Objective: To evaluate the clinical effects on metastatic disease when two doses of allogeneic monocyte-derived dendritic cells (ilixadencel) are administrated intratumorally followed by nephrectomy and treatment with sunitinib compared with nephrectomy and sunitinib monotherapy, in patients with synchronous mRCC.

Design setting and participants: A randomized (2:1) phase 2 multicenter trial enrolled 88 patients with newly diagnosed mRCC to treatment with the combination ilixadencel/sunitinib (ILIXA/SUN; 58 patients) or sunitinib alone (SUN; 30 patients).

Outcome measurements and statistical analysis: The primary endpoints were 18-mo survival rate and overall survival (OS). A secondary endpoint was objective response rate (ORR) assessed up to 18 mo after enrollment. Statistic evaluations included Kaplan-Meier estimates, log-rank tests, Cox regression, and stratified Cochran-Mantel-Haenszel tests.

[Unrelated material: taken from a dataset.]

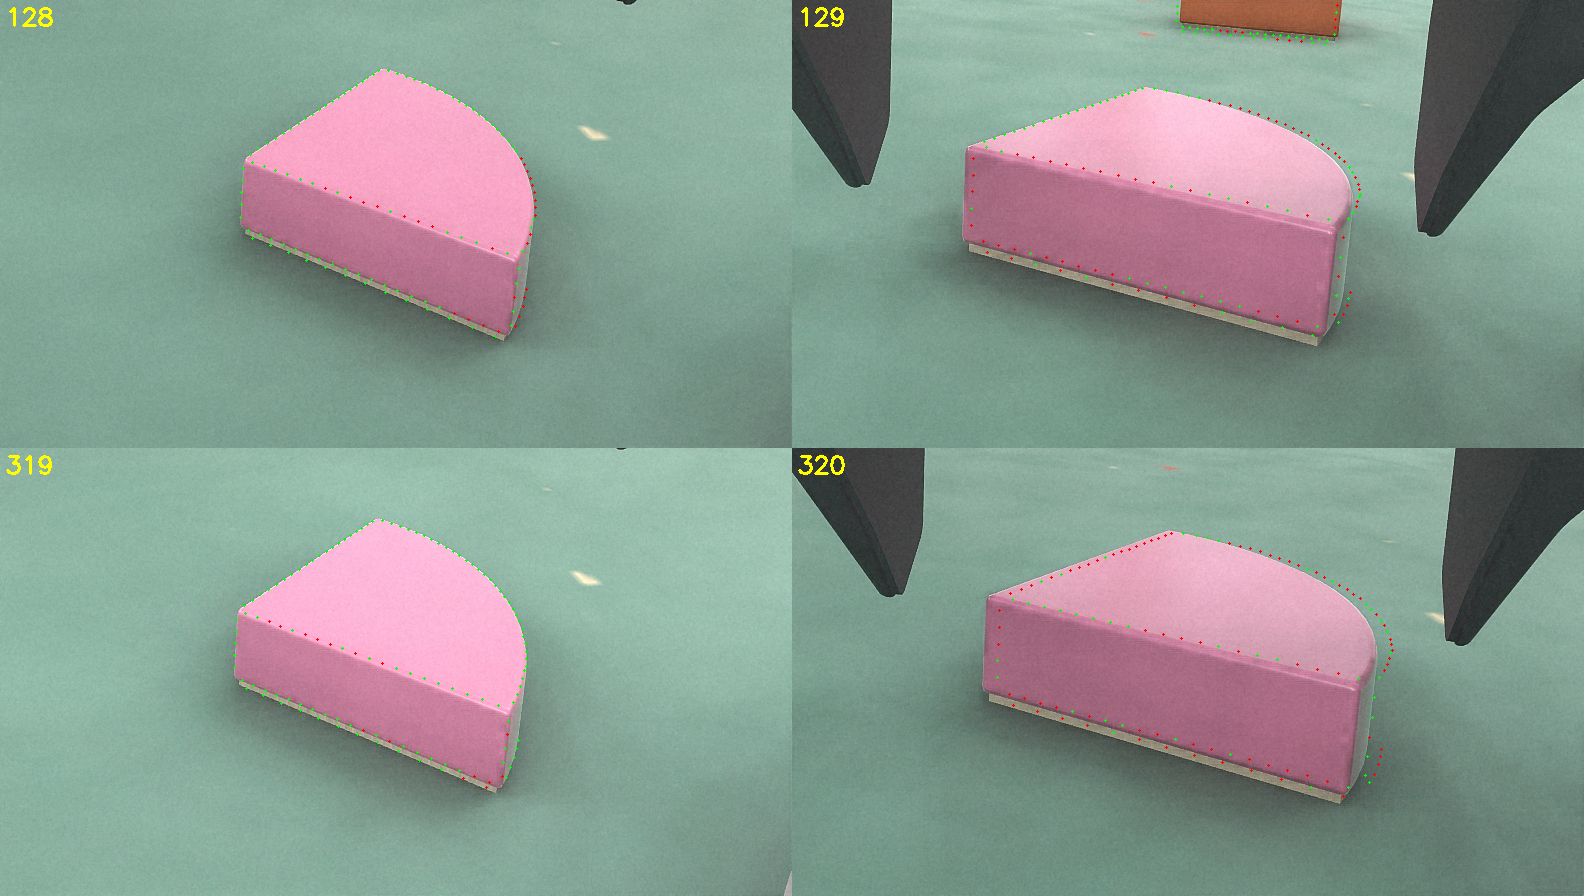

Results and limitations: The median OS was 35.6 mo in the ILIXA/SUN arm versus 25.3 mo in the SUN arm (hazard ratio 0.73, 95% confidence interval 0.42-1.27; p = 0.25), while the 18-mo OS rates were 63% and 66% in the ILIXA/SUN and SUN arms, respectively. The confirmed ORR in the ILIXA/SUN arm were 42.2% (19/45), including three patients with complete response, versus 24.0% (six/25) in the SUN arm (p = 0.13) without complete responses. The study was not adequately powered to detect modest differences in survival.

Conclusions: The study failed to meet its primary endpoints. However, ilixadencel in combination with sunitinib was associated with a numerically higher, nonsignificant, confirmed response rate, including complete responses, compared with sunitinib monotherapy.

Patient summary: We studied the effects of intratumoral vaccination with ilixadencel followed by sunitinib versus sunitinib only in a randomized phase 2 study. The combination treatment showed numerically higher numbers of confirmed responses, suggesting an immunologic effect.

Keywords: Allogeneic dendritic cells; Ilixadencel; Intratumoral administration; Metastatic renal cell carcinoma; Off the shelf; Phase 2 trial; Randomized; Sunitinib.